Savunma, güvenlik, adalet, eğitim, kültür, sağlık, spor ve kamu hizmetlerinin yürütülmesi de bu ilkenin kapsamındadır. Bu nedenle devlet, elde ettiği gelirlerin büyük bir bölümünü bu alanlarda harcar. Çünkü yurttaşların sosyal ve kültürel gereksinimlerini karşılamak Anayasa’mıza göre devletin temel görevlerindendir.

Devletçilik ilkesi doğrultusunda devletin yapması gereken sosyal ve kültürel görevler aşağıdaki maddelerle Anayasa’mız tarafından teminat altına alınmıştır.

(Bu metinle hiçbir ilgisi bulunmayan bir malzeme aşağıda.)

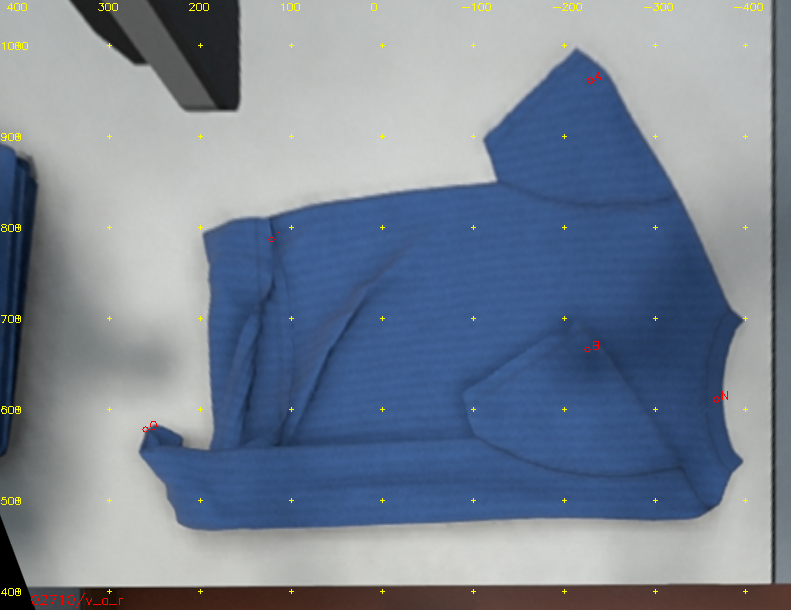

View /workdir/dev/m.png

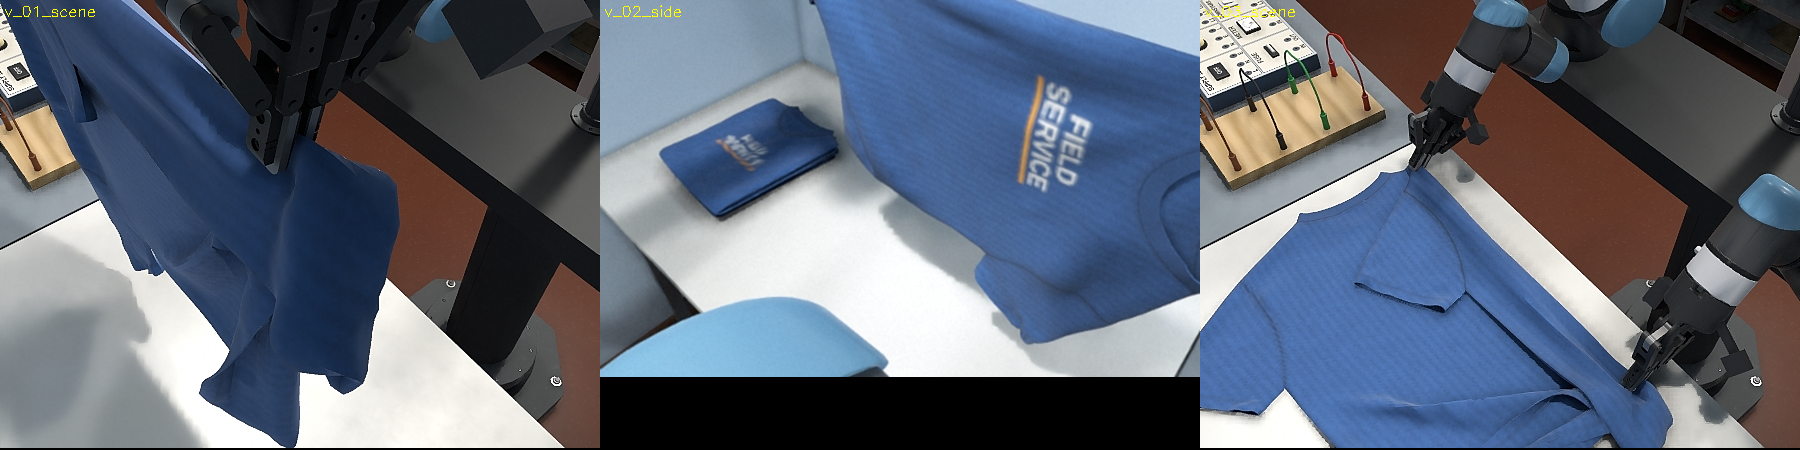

MADDE 60 – Herkes, sosyal güvenlik hakkına sahiptir. Devlet, bu güvenliği sağlayacak gerekli tedbirleri alır ve teşkilatı kurar.
MADDE 61 – Devlet, harp ve vazife şehitlerinin dul ve yetimleriyle, malûl ve gazileri korur ve toplumda kendilerine yaraşır bir hayat seviyesi sağlar.
Devlet, sakatların korunmalarını ve toplum hayatına intibaklarını sağlayıcı tedbirleri alır. Yaşlılar, Devletçe korunur.
Yaşlılara Devlet yardımı ve sağlanacak diğer haklar ve kolaylıklar kanunla düzenlenir. Devlet, korunmaya muhtaç çocukların topluma kazandırılması için her türlü tedbiri alır. Bu amaçlarla gerekli teşkilat ve tesisleri kurar veya kurdurur.
MADDE 63 – Devlet, tarih, kültür ve tabiat varlıklarının ve değerlerinin korunmasını sağlar, bu amaçla destekleyici ve teşvik edici tedbirleri alır.
Bu varlıklar ve değerlerden özel mülkiyet konusu olanlara getirilecek sınırlamalar ve bu nedenle hak sahiplerine yapılacak yardımlar ve tanınacak muafi yetler kanunla düzenlenir.
MADDE 64 – Devlet, sanat faaliyetlerini ve sanatçıyı korur. Sanat eserlerinin ve sanatçının korunması, değerlendirilmesi, desteklenmesi ve sanat sevgisinin yayılması için gereken tedbirleri alır. (www.tbmm.gov.tr)

Ülkemizde devletçilik ve karma ekonomi eş anlamlı kullanılmıştır. Karma ekonomi, ekonomik faaliyetlerin bir kısmında özel sektörle devlet işletmeciliğinin iş birliği yapması demektir. Bu sistemde devlet bir taraftan sanayi kurup geliştirirken diğer taraftan özel teşebbüse yer vermenin yanı sıra onu destekleyip güçlendirmiştir. Devlet, vatandaşın kişisel ekonomik girişimlerini engellemez, aksine özel sektöre güvenlik ve serbestlik içinde çalışabileceği ortamları hazırlamıştır.